Wednesday, July 14, 2010

Brightly Beams: Part 2

Photo taken of the sunset at Newport Pier, CA on July 10, 2010
"Brightly Beams Our Father's Mercy"
Hymn No. 335 verse 3
Trim your feeble lamp, my brother, some poor sailor tempest tossed,
Trying now to make the harbor, in the darkness may be lost.
Let the lower lights be burning! Send a gleam across the wave!
Trying now to make the harbor, some poor sailor may be lost.
.......................................
The last verse of this song is asking each of us to be a "lighthouse" to those who might be lost at sea. Even though this photo that I took on the Newport Pier is not really a lighthouse, I think it illustrates an important concept. I framed the sun to appear as a light within a lookout point on the pier. The reality is ...there is only one true light... the light that illuminates all things, and that comes from Christ. We can not be a "light" ourselves without having the light of Christ within us.
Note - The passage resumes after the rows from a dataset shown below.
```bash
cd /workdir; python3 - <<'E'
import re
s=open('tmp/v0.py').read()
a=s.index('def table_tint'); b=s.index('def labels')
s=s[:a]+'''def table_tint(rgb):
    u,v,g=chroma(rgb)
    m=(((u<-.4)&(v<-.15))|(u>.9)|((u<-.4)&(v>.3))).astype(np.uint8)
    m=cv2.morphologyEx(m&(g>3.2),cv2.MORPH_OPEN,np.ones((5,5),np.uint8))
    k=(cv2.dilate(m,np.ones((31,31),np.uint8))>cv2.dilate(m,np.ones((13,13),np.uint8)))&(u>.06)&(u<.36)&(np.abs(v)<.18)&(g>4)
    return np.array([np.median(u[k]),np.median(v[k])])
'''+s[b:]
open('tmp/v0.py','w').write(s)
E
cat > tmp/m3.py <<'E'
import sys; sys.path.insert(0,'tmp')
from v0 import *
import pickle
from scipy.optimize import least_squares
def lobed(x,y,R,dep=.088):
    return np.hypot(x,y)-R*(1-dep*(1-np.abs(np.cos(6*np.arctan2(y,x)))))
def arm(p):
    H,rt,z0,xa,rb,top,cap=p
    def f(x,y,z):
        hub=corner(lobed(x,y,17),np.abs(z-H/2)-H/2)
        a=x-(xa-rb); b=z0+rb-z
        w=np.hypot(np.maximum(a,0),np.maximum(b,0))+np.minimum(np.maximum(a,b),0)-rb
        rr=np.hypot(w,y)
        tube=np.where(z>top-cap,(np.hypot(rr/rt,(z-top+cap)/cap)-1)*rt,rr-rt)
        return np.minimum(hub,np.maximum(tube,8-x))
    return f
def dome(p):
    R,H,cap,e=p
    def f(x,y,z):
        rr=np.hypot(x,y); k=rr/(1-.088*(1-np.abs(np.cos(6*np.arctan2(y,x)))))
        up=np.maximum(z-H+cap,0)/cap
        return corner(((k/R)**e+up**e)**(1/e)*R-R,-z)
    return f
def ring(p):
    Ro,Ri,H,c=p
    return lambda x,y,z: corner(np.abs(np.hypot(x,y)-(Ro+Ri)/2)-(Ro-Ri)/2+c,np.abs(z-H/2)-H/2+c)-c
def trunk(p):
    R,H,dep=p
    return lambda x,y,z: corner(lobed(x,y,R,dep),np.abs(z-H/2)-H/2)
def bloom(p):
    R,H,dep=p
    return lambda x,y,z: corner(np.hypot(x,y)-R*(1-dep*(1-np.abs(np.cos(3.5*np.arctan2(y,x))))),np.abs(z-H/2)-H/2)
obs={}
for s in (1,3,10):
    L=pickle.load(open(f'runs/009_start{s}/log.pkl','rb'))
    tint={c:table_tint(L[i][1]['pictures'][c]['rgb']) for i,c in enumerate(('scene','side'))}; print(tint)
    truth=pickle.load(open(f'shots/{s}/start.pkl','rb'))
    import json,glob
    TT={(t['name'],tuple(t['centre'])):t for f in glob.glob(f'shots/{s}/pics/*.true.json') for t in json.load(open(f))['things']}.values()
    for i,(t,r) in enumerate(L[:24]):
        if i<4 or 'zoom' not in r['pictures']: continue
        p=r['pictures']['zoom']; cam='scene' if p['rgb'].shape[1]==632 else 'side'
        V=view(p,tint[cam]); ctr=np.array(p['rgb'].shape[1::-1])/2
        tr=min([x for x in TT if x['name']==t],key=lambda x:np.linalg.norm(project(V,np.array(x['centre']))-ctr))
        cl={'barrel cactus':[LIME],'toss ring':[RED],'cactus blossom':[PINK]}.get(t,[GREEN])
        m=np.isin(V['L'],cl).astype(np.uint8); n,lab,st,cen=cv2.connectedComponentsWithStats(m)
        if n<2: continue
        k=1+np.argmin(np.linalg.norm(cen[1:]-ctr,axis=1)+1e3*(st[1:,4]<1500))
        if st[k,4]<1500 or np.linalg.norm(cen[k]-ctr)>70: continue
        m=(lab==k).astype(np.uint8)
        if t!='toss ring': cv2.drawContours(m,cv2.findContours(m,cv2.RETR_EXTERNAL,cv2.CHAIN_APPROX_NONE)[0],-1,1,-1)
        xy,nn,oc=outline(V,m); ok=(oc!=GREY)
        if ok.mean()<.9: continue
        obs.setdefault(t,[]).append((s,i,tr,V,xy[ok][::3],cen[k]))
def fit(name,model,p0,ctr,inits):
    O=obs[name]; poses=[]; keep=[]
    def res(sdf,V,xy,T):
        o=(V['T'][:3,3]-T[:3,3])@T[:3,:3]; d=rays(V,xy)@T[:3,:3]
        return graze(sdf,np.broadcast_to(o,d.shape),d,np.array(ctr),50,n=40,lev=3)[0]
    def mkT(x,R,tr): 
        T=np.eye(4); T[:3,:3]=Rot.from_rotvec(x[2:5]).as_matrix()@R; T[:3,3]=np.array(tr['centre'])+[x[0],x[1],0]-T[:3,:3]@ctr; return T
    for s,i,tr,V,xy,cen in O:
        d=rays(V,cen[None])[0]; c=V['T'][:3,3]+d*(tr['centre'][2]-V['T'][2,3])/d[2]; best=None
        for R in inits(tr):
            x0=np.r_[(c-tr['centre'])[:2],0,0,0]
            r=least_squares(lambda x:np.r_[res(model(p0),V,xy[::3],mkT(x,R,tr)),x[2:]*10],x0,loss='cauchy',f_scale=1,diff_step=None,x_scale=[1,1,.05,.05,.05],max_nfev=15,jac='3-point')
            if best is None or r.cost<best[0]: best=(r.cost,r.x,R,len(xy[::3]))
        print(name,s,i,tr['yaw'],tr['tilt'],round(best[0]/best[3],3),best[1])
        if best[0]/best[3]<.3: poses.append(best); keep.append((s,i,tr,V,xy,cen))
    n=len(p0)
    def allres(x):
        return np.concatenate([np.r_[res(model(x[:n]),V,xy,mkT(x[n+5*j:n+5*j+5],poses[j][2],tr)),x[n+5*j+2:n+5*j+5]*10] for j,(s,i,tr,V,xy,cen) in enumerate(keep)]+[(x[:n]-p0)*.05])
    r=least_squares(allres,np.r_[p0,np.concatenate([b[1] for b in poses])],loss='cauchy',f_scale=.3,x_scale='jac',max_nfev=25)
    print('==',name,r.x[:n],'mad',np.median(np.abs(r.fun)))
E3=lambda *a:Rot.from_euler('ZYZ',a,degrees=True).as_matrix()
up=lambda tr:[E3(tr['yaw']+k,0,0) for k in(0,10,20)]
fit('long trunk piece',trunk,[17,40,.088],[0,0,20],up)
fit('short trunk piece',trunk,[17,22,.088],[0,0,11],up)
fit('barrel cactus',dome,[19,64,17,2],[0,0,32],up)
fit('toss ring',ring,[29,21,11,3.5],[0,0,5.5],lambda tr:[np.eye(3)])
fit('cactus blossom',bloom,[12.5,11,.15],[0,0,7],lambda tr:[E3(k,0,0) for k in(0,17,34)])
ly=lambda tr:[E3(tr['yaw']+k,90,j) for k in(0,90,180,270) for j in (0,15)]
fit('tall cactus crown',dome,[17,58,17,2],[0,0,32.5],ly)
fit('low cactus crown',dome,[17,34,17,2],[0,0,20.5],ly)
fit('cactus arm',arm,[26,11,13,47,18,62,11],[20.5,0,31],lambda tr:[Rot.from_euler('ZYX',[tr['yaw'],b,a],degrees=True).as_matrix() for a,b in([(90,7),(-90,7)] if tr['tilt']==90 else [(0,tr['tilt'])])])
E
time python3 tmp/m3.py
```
We might think we have light.. but is it artificial light?.. or does it shine from our testimony of Christ?

2 comments:

  1. This hymn and picture remind me of a talk I heard in sacrament from a fellow who lived in a coastal town. He said that the "lower lights" spoken of in the hymn refers to the lights of homes along the shore leading up to the lighthouse. There is a big light at the light house to lead the boats into the shore but when things get really dark and stormy, the ships need the lowere lights in the homes along the coast in order to safely guide themselves towards the port where the big light of the light house will take them the rest of the way. I feel that each of us can be one of those "lower lights" in our lives and help guide people to the big light of Christ.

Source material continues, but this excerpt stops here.